David Hockney, né en Angleterre en 1937, va devenir le peintre contemporain le plus influent de notre siècle. Et le plus cher. En 2018 il bat tout les records en vendant une toile à 90 millions de dollars (!!!). Du jamais vu du vivant d’un artiste.
Mais étonnamment Hockney n’engraisse pas, ne se sclérose pas, ne se répète pas et son art reste sa première et seule occupation. Il continue à vivre de façon relativement simple, proportionnellement à ses faramineuses entrées, habité principalement par le bonheur d’exercer son talent.
Il y a dans son œuvre un plaisir de peindre et de vivre évident, un émerveillement constant devant ses modèles, que se soit un paysage de Yorkshire, une villa en Californie ou la verdoyante campagne normande, dans laquelle il s’est retiré pendant le confinement. Débutant dans les années soixante avec le mouvement Pop Art, il trouve au fil des années sa « façon » à lui. Restant toujours figuratif, il fait poser indifféremment bouquets de fleurs et personnages, captant leur essence, et traduisant en couleurs éclatantes, via ses pinceaux, leur beauté plastique.

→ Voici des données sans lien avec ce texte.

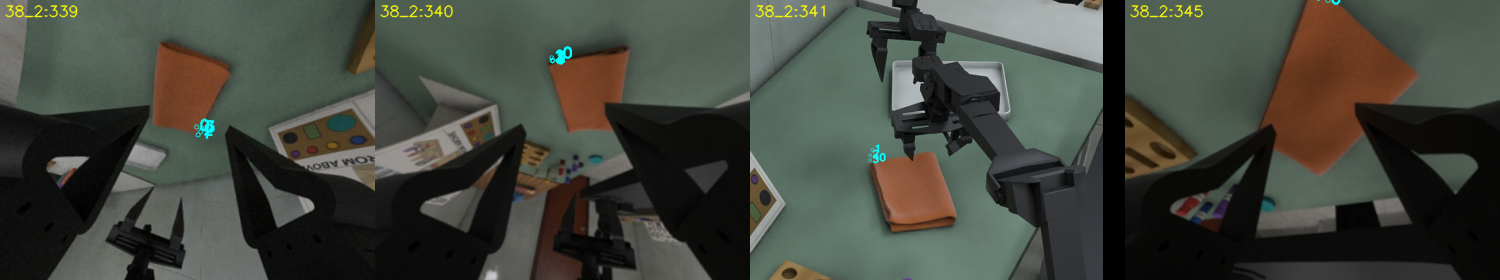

Un costume, le turquoise d’une piscine, un arbre en fleur, sont à travers le filtre de son regard puis de sa main, une invitation au plaisir de voir, sens si galvaudé depuis l’ère de l’iPhone.
Il dit que son talent est uniquement celui de savoir observer, longuement, patiemment, et de transposer ensuite son émotion sur une toile. Il nous fait ainsi plonger dans la fraîcheur de ses piscines aux reflets bleutés, et en un instant, c’est toute la Dolce Vita californienne qui nous éclabousse.
Sa biographie est sans grande importance ; par contre, sa démarche d’artiste l’est au plus haut point, car Hockney ne cesse de nous fait découvrir combien le monde est beau. Même dans ses croquis en noir et blanc il fait entrer la lumière, racontant une nature éblouie s’éveillant sous le soleil matinal. C’est un régal.
Apprivoisant la lumière, derrière chaque vibration de feuilles, chaque explosion de bourgeon, chaque souffle d’air, il dit que lorsqu’il dessine, il a à nouveau 30 ans.
Peintre du printemps, esthète par excellence, dont la recherche n’est ni philosophique ni théologique, et ne résonne a priori avec rien de juif, qu’a-t-il donc à nous apprendre ?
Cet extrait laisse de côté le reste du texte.